One of the design features that evolved to significantly improve the reliability of FRP equipment is to incorporate a corrosion-resistant barrier onto the surface of the FRP that is to be exposed to corrosive chemical conditions – usually the inner surface of pipes, tanks or process vessels. The purpose of the corrosion-resistant barrier (“Corrosion Barrier”) is to protect the FRP used for structural support (structural FRP) from damage by the operating environment.
When the use of corrosion barriers was introduced, many owner-operators determined that a key to FRP reliability was to properly maintain the corrosion barriers. The principle behind this is to monitor the condition of the corrosion barrier. This approach almost always requires an outage and confined space entry.
This article describes the construction of corrosion-resistant FRP and the practices used for inspecting corrosion barriers, starting from the original visual inspection, to microscopic evaluation of sections through cutouts, and then to an advanced ultrasonic method that yields good correlation to destructive analytic results. Advanced ultrasonic techniques provide additional results that can be directly related to an ASTM standard[1] that is used globally to provide quantitative performance of FRP in corrosion service.
FRP Construction
Fiber reinforced polymers are used in many corrosive applications because the polymers provide superior corrosion protection to many metal alloys and they also protect the fiber reinforcements that provide structural properties. The surfaces and areas of FRP that will be exposed to corrosive service conditions are covered with a corrosion-resistant barrier.
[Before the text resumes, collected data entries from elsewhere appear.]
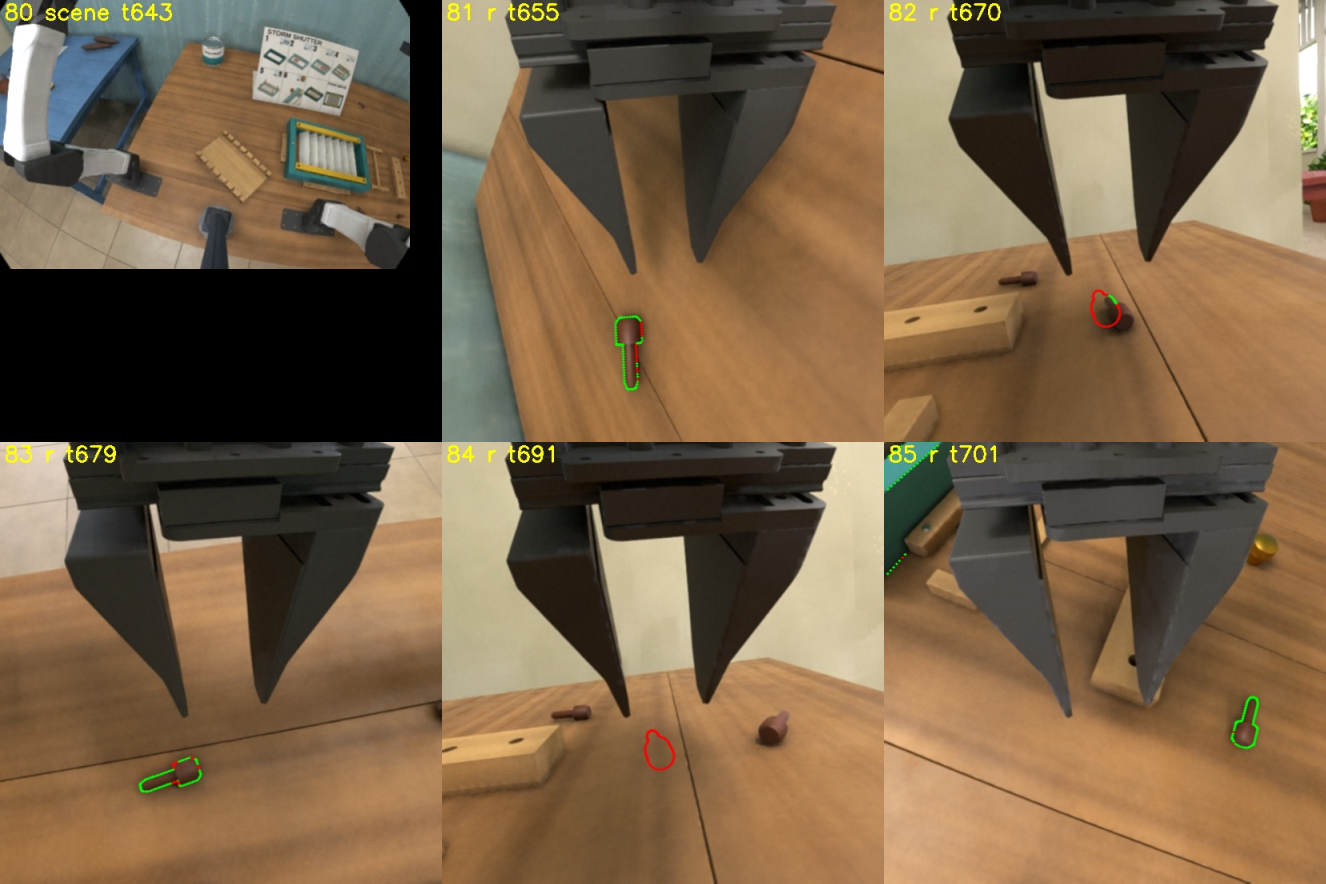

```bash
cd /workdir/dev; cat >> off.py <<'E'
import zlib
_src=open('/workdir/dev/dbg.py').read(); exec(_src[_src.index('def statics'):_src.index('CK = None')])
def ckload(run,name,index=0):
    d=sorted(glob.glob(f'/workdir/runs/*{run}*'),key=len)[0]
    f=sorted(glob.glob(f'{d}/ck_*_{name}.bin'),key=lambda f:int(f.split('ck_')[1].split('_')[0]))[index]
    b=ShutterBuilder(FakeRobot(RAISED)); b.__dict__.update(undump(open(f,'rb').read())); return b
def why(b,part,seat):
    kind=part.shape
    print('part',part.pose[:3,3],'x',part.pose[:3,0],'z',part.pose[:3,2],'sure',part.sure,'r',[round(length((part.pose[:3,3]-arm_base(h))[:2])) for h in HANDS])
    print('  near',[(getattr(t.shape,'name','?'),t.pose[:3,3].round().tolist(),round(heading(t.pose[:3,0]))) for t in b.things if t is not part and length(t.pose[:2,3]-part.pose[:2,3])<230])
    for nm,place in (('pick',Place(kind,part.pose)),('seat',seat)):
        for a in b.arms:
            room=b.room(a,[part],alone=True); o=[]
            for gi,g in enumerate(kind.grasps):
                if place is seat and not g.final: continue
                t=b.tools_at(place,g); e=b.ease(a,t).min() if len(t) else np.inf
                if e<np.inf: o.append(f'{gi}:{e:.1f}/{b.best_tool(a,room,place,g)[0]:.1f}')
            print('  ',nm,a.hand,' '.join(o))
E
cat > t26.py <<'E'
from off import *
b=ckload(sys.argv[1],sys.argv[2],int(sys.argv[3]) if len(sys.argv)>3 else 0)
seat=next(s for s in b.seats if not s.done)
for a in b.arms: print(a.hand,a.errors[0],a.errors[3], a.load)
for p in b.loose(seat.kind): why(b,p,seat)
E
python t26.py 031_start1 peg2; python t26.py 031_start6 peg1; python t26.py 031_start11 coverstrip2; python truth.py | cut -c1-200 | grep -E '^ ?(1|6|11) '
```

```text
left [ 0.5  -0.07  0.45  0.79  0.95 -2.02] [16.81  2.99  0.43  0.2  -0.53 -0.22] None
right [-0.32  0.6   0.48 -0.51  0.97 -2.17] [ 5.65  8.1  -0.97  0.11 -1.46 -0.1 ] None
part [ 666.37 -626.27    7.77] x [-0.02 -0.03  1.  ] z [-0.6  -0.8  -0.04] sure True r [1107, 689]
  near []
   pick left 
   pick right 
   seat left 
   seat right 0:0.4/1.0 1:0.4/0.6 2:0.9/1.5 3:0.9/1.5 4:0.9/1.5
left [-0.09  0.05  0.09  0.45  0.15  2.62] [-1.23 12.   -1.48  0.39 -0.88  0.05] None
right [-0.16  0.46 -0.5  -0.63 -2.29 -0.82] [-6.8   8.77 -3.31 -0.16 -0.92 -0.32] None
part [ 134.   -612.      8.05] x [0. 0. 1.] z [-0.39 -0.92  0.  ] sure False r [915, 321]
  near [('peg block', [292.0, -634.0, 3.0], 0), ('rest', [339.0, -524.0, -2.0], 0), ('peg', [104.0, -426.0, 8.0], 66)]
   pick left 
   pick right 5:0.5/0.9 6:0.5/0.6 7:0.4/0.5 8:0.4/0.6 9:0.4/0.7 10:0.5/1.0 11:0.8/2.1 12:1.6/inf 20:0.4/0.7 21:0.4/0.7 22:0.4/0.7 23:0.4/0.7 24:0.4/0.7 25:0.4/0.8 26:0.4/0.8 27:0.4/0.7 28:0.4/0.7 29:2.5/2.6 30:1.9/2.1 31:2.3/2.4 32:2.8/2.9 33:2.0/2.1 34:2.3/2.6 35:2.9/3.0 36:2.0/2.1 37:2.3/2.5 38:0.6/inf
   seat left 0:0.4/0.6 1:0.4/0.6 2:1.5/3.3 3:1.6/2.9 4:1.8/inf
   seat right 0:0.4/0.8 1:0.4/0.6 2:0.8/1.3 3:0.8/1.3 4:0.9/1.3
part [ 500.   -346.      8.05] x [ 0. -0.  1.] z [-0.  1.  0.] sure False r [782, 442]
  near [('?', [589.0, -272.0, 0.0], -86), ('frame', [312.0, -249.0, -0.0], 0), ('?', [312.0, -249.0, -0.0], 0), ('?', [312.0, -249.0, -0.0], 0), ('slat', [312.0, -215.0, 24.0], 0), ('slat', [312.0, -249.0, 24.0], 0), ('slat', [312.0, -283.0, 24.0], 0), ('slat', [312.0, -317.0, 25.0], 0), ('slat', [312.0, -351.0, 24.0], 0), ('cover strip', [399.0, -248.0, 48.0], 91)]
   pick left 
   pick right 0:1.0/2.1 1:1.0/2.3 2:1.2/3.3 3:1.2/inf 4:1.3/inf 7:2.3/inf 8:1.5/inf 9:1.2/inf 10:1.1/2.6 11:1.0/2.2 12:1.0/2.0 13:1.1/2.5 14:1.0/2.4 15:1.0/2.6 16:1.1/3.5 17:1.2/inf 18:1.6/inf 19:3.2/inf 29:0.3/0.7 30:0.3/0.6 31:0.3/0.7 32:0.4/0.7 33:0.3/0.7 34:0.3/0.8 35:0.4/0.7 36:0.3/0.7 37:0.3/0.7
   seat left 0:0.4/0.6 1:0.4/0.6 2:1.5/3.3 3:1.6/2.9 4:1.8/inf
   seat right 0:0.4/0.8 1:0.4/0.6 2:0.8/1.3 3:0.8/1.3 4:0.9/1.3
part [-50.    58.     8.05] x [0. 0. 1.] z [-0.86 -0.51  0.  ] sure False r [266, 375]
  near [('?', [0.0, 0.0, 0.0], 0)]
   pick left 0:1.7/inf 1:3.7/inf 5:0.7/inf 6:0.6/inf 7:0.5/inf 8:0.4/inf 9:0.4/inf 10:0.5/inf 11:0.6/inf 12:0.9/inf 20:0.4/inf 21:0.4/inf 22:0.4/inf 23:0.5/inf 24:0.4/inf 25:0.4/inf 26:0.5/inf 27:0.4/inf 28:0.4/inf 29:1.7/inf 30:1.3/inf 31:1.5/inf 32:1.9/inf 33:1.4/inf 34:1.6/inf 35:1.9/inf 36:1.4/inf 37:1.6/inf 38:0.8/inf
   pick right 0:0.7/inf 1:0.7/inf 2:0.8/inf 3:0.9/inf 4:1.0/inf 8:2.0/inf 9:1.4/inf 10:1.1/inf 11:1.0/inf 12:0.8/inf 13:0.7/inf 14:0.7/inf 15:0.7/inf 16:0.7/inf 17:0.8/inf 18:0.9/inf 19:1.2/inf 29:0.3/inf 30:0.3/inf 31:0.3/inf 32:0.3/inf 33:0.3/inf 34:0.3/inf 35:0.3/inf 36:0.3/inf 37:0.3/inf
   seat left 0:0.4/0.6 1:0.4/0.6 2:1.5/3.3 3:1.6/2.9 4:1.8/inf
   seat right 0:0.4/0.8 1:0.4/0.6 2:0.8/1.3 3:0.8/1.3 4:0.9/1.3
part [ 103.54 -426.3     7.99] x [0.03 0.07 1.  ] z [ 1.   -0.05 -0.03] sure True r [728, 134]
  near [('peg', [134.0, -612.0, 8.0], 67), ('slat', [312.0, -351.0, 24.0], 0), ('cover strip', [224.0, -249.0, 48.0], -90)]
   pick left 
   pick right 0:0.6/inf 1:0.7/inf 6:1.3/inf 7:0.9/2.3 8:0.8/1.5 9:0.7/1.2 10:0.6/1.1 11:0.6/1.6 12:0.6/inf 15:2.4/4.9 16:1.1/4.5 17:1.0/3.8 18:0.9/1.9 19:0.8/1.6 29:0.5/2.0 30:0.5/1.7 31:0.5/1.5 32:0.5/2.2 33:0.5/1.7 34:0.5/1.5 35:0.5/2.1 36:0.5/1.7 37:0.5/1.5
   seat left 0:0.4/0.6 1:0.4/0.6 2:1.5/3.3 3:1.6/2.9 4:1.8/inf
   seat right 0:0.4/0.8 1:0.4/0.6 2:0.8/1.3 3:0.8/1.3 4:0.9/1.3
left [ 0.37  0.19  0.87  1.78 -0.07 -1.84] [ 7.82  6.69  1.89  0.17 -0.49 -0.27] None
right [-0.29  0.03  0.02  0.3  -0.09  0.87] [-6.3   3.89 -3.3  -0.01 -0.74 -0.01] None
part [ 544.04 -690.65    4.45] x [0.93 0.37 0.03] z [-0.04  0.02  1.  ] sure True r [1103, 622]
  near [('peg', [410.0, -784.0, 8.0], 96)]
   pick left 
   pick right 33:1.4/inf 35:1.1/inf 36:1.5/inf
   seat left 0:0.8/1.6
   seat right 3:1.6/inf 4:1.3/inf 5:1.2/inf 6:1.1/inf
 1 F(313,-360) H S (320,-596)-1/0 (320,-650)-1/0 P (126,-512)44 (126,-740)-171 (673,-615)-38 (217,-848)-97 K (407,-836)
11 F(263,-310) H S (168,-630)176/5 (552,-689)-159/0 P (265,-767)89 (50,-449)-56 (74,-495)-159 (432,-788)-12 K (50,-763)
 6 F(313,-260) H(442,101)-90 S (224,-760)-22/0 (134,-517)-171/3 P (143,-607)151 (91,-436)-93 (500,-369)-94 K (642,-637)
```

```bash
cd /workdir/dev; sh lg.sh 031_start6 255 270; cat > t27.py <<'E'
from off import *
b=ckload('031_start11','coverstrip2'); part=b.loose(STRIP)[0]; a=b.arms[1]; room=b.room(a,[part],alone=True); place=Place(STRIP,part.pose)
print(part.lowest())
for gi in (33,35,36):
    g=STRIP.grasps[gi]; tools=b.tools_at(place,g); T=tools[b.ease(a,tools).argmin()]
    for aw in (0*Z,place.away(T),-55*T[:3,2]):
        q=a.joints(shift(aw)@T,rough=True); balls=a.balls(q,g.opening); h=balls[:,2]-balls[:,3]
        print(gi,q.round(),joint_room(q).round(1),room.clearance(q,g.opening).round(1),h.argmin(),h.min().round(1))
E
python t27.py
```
The corrosion-resistant barrier is normally composed of layers of reinforced thermosetting polymer or a thermoplastic sheet. A thermosetting polymer is a polymer that is applied in liquid form with curing agents added that react with the polymer to form bonds between the polymer chains, known as cross-linking. Examples of thermosetting polymers include epoxy, vinyl ester, and polyester resins. A thermoplastic polymer is a polymer that can be deformed by some combination of heat and stress. Example thermoplastic materials include: polypropylene; polyvinyl chloride; polyethylene; polyvinylidene fluoride; and many others. Figure 1 shows typical configurations.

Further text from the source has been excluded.